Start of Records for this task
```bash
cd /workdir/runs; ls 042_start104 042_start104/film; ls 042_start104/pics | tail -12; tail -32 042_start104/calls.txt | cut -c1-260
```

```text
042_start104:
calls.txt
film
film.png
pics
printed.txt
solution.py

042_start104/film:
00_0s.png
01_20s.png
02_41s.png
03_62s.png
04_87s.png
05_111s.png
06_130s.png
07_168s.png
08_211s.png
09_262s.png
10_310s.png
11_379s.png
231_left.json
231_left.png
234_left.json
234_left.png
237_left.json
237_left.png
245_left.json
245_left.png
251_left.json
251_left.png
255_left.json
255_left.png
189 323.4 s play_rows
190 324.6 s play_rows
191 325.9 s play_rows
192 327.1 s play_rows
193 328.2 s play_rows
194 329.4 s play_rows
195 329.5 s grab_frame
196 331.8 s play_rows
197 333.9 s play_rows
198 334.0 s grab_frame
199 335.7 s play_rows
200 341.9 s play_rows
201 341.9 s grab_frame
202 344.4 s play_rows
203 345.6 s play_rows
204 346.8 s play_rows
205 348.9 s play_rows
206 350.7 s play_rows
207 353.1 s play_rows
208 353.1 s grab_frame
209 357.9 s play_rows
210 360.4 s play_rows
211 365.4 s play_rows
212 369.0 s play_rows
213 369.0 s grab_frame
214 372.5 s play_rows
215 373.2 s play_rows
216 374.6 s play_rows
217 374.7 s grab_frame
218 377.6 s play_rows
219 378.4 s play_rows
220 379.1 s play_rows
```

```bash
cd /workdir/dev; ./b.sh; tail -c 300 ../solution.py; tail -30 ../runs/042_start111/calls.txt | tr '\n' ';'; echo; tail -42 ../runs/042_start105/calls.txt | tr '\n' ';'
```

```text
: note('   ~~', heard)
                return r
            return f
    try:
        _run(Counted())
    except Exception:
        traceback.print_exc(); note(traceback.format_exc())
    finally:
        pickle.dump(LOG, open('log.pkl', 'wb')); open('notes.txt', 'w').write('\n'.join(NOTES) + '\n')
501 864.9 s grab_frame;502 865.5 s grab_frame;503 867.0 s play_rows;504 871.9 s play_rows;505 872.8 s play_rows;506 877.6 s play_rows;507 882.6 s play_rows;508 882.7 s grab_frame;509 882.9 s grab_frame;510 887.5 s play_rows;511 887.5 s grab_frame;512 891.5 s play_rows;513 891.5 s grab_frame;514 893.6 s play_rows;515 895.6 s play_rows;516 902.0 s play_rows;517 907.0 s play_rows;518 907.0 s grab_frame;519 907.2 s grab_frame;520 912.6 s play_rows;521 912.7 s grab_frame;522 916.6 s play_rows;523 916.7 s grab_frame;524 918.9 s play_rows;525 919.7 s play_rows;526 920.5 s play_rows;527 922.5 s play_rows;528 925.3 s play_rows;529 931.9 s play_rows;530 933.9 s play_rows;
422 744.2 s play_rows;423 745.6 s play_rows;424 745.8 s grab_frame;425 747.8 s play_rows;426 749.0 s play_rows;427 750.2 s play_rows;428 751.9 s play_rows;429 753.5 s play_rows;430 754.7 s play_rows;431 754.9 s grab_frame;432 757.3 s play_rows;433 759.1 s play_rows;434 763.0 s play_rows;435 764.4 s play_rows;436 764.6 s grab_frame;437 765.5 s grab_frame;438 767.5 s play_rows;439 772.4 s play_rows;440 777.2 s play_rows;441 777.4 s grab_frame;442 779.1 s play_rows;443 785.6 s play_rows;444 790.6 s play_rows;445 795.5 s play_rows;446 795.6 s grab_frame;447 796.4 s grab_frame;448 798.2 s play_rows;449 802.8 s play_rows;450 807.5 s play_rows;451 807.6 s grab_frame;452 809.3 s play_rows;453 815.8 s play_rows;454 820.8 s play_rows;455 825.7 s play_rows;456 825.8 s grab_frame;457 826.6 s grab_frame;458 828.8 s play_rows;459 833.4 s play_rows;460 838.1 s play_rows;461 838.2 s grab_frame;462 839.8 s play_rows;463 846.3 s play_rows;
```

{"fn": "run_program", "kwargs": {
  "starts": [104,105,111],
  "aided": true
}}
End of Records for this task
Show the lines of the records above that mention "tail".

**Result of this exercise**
cd /workdir/runs; ls 042_start104 042_start104/film; ls 042_start104/pics | tail -12; tail -32 042_start104/calls.txt | cut -c1-260
cd /workdir/dev; ./b.sh; tail -c 300 ../solution.py; tail -30 ../runs/042_start111/calls.txt | tr '\n' ';'; echo; tail -42 ../runs/042_start105/calls.txt | tr '\n' ';'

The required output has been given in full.